In the most recent vote, SLDC ended a set of $12,500 grants that had been presented as smaller awards for applicants who did not receive larger amounts. The board also removed from consideration some of the program’s most publicly disputed initial awards, including recipients tied to a sitting SLDC board member and a former St. Louis mayor. Those rescissions add to a longer-running reassessment of awards made early in the program’s rollout.

Program scale and timeline pressures

The North City program was designed to channel tens of millions of ARPA dollars to businesses and nonprofits in parts of the city that have experienced long-term disinvestment. SLDC has reported awarding close to $25 million to roughly 40 entities, including a mix of neighborhood nonprofits and local businesses. City officials have also faced a firm federal spending deadline: ARPA funds must generally be obligated and spent within set time limits, and unspent dollars can be subject to recapture.

That timing has become a central tension for the city. Some applicants and business owners have questioned why additional money is moving while the state audit is still underway. SLDC, city leaders, and other participants have said the program has gone through leadership changes, internal review steps, and increased public documentation, including a transparency portal intended to show applications and elements of the scoring process.

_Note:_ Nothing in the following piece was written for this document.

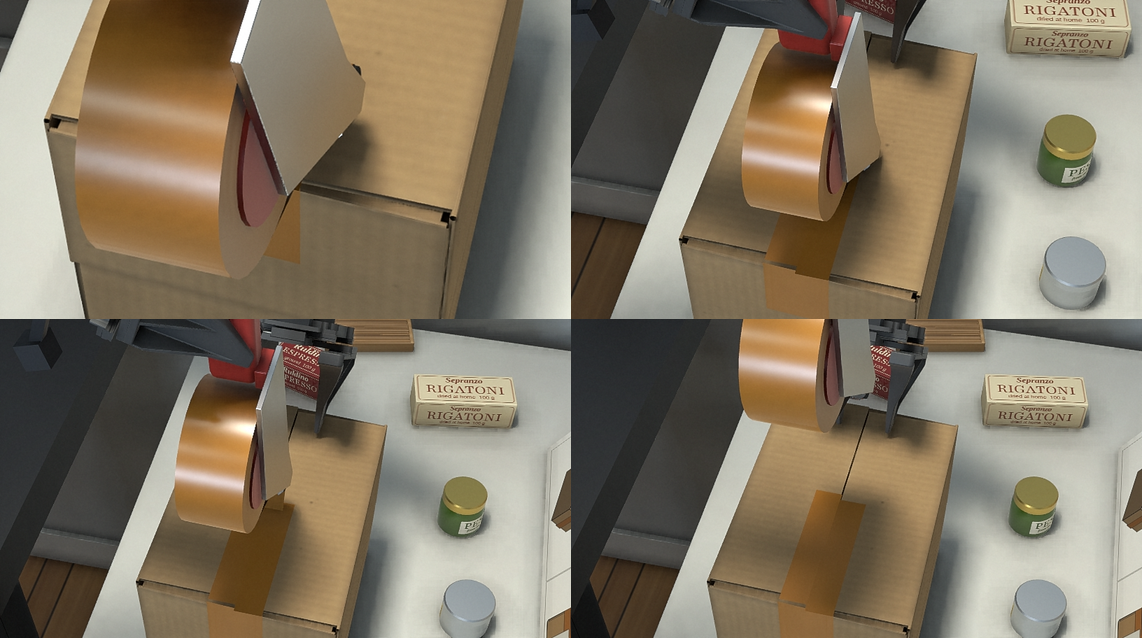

What is being investigated

Missouri State Auditor Scott Fitzpatrick’s office has been reviewing SLDC’s handling of the program following complaints that alleged conflicts of interest and other irregularities. Separate reporting over the past year has documented disputes over whether SLDC carried out a promised re-review of conditionally approved applications, as well as disagreements between city officials and critics about the program’s controls and documentation.

Beyond the audit, a federal lawsuit challenging aspects of the program remains pending, adding legal uncertainty even as funds are being distributed. SLDC and city leaders have previously said additional disbursements would be paused or adjusted as concerns were addressed, while critics have continued to call for clearer explanations of eligibility checks and how scoring decisions were made.

Key takeaways

  • SLDC has canceled the program’s smaller $12,500 awards and rescinded some of the most controversial initial grants.
  • Grant distributions continue for other recipients as audit work nears completion and litigation remains ongoing.
  • City officials face deadline pressure to deploy ARPA funds, a factor shaping decisions while oversight reviews proceed.

St. Louis officials have framed the latest cancellations as part of tightening program controls and narrowing awards to recipients that can meet eligibility and compliance requirements.

Further board actions are expected as auditors finalize findings and the lawsuit advances, both of which could affect remaining awards and any future redesign of the program’s selection and verification process.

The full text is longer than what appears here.